Tuesday, January 28, 2020

Rachel Young’s research investigates the role of social media and other user-generated digital content in health and wellness. Overall, the goal behind her research is to apply mass communication theory to improve health outcomes.

Journalism students find some professional benefits to the spread of social media and smartphones, from finding sources on Twitter to using phones to record photo or audio in the field. But constant connection also has its drawbacks. Hours a day spent with these small screens leads to a lack of unstructured time for connection in person or thinking creatively.

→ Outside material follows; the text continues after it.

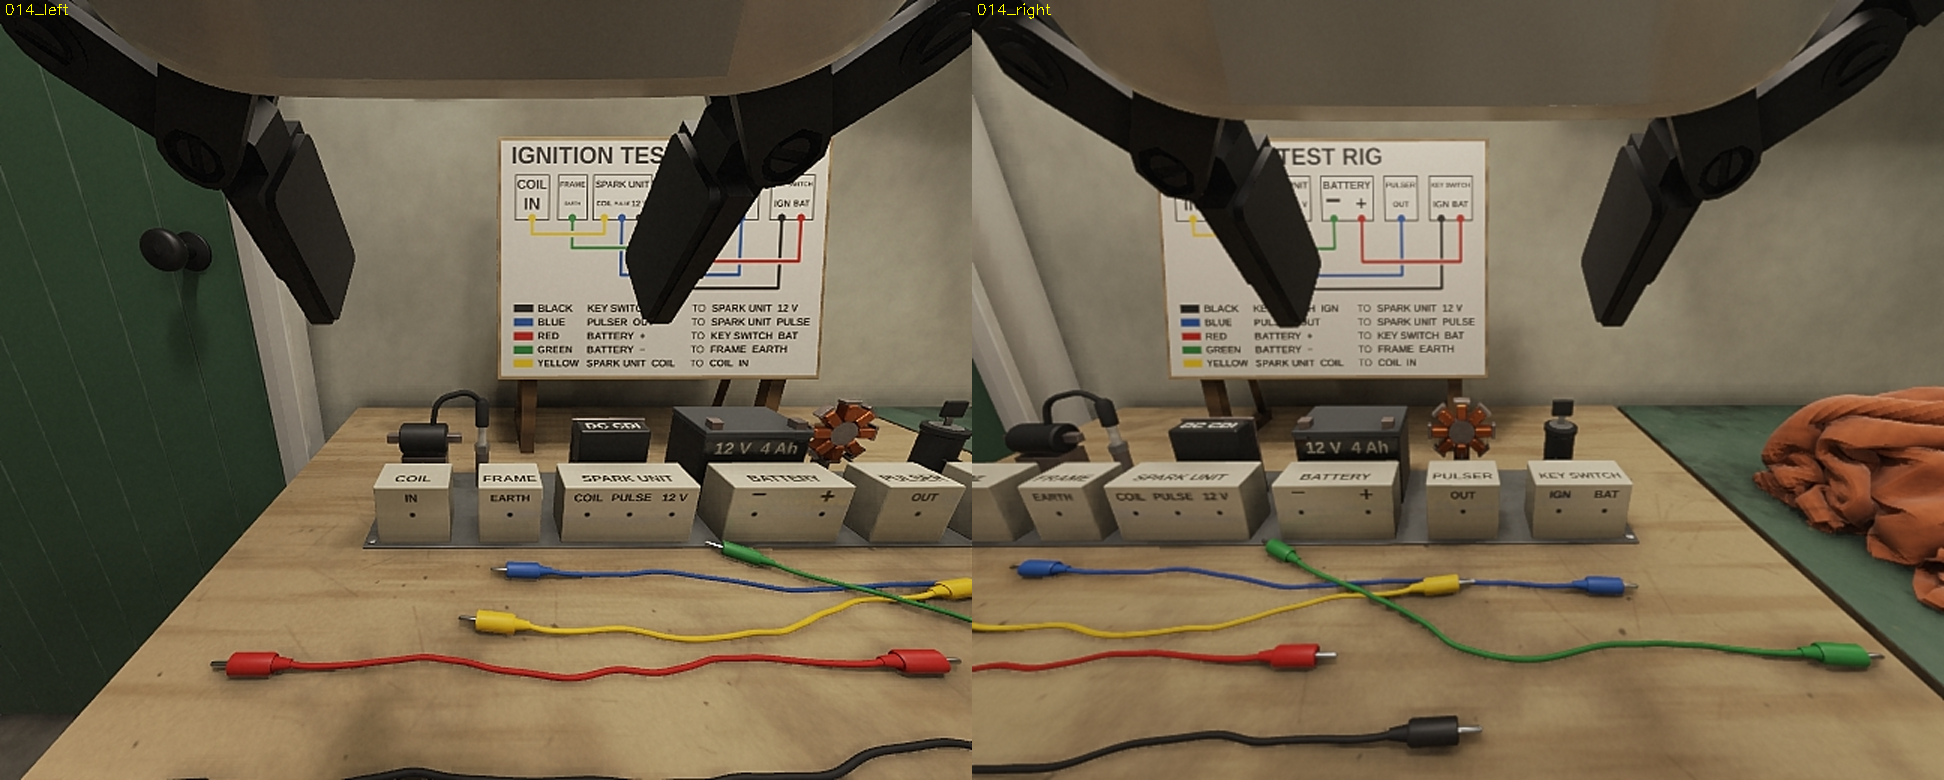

Students in Rachel’s first year seminar, Fall 2019, engaged with the question, what do our phones do to us, as individuals and as a society. They reviewed and critiqued the current research on how smartphones and social media may affect concentration, conversation, self-esteem, and social skills. Students also experimented with their own smartphone use. By following along with the challenges in the book Bored and Brilliant, students recorded how much time they really spent on phones, kept phones off while in motion, and deleted their favorite app for a day.  Students interviewed others about their smartphone habits, then developed a media manifesto that called out one effect of smartphones and proposed a solution. Their drastic and creative fixes included locking phones up during face-to-face conversations, creating messaging apps that won’t allow abbreviations, and smashing social media and phones entirely. Students reported becoming much more aware of smartphone use, and also hoped to be more intentional about using their phones in the future.